La doctrine de l’intangibilité des frontières en Afrique postcoloniale– promue par l’Organisation de l’unité africaine dès 1964– repose sur une logique cartographique. L’Algérie y a adhéré avec vigueur, consciente que les cartes héritées de la colonisation pouvaient servir de rempart juridique à l’annexion de territoires dont ont été dépossédés ses voisins.

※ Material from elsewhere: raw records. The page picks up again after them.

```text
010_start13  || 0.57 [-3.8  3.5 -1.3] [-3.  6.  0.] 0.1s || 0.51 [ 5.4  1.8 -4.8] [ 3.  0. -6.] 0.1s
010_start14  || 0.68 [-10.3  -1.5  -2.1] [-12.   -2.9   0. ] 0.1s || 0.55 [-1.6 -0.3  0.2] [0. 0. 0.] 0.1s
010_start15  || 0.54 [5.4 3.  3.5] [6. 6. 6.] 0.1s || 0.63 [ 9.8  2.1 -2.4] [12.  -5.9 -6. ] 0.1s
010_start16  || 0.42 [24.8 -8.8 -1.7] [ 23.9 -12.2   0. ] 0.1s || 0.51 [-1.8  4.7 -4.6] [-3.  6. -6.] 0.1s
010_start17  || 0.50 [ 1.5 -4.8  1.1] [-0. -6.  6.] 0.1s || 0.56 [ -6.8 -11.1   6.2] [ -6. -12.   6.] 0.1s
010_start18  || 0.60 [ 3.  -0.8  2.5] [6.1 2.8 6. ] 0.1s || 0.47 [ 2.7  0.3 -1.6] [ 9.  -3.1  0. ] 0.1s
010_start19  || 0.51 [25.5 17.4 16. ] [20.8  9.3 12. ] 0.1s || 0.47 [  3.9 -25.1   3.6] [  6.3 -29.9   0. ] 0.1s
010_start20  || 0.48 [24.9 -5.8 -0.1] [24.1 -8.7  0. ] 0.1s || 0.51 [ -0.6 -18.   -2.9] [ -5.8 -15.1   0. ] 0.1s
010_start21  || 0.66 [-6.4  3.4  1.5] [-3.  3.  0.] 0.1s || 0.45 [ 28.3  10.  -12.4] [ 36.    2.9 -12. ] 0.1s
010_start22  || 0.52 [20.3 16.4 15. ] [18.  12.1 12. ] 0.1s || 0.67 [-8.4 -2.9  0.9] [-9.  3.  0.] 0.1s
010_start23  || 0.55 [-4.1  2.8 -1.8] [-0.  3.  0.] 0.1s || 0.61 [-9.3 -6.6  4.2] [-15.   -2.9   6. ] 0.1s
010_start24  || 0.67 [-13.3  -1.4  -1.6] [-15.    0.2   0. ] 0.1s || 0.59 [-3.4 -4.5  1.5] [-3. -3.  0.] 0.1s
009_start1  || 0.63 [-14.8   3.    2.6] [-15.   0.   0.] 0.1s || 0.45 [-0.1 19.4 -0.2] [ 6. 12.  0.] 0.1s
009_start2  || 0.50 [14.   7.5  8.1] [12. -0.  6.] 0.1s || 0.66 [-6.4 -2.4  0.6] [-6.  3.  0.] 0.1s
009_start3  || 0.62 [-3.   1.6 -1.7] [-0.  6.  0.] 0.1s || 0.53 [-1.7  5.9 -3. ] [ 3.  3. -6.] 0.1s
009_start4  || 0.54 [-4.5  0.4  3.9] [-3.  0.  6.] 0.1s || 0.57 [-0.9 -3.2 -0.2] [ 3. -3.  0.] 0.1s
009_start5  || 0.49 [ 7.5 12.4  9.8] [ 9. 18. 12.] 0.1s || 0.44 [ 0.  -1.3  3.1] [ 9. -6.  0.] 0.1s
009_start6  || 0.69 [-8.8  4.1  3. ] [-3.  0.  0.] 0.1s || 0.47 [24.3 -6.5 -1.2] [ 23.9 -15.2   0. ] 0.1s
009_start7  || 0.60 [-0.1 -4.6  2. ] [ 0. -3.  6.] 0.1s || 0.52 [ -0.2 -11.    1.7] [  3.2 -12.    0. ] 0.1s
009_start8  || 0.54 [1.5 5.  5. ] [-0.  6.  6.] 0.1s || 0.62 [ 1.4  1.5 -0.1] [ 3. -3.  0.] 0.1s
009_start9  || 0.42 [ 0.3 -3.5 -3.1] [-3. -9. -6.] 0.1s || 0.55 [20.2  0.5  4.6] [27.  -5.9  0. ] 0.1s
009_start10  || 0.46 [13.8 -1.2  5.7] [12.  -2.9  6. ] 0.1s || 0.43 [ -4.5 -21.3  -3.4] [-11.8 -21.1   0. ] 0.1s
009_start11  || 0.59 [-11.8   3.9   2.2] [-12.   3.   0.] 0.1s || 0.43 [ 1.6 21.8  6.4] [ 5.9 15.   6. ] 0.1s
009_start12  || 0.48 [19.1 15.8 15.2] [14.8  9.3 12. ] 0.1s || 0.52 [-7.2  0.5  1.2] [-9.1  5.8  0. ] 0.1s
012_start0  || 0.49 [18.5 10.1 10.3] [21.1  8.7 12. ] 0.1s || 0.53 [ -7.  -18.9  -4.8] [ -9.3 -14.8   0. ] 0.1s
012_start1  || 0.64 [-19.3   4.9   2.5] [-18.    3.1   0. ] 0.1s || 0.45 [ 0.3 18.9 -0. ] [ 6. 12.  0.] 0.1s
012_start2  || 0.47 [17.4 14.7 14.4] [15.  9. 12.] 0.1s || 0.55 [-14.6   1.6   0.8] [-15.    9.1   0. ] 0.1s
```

La carte oubliée dans un hall d’ambassade

Un épisode révélateur éclaire la complexité de cette guerre des représentations. En 1965, l’Ambassadeur de France à Rabat, Robert Gillet, évoque l’existence, dans l’aile droite de l’ambassade, d’une carte du Maroc qui contredit les positions officielles françaises sur les frontières sud:

«Certaines de ces cartes indiquent même comme frontière sud du Maroc une ligne droite allant de la Seguiet el Hamra au Guir (15 km au nord d’Igli), infiniment moins favorable à la France que ne l’est la ligne Trinquet. (Une carte de ce genre existe dans le hall d’attente de l’aile droite de l’Ambassade).» (Archives diplomatiques de Nantes, Ambassade de France à Rabat, 1956-1989, 558PO/1)

Cette carte, plus proche de la réalité historique, aurait pu constituer un argument de poids dans les contentieux frontaliers de 1963 et 1975. Mais rien ne permet de dire si elle a survécu à la purge cartographique imposée par la doctrine coloniale.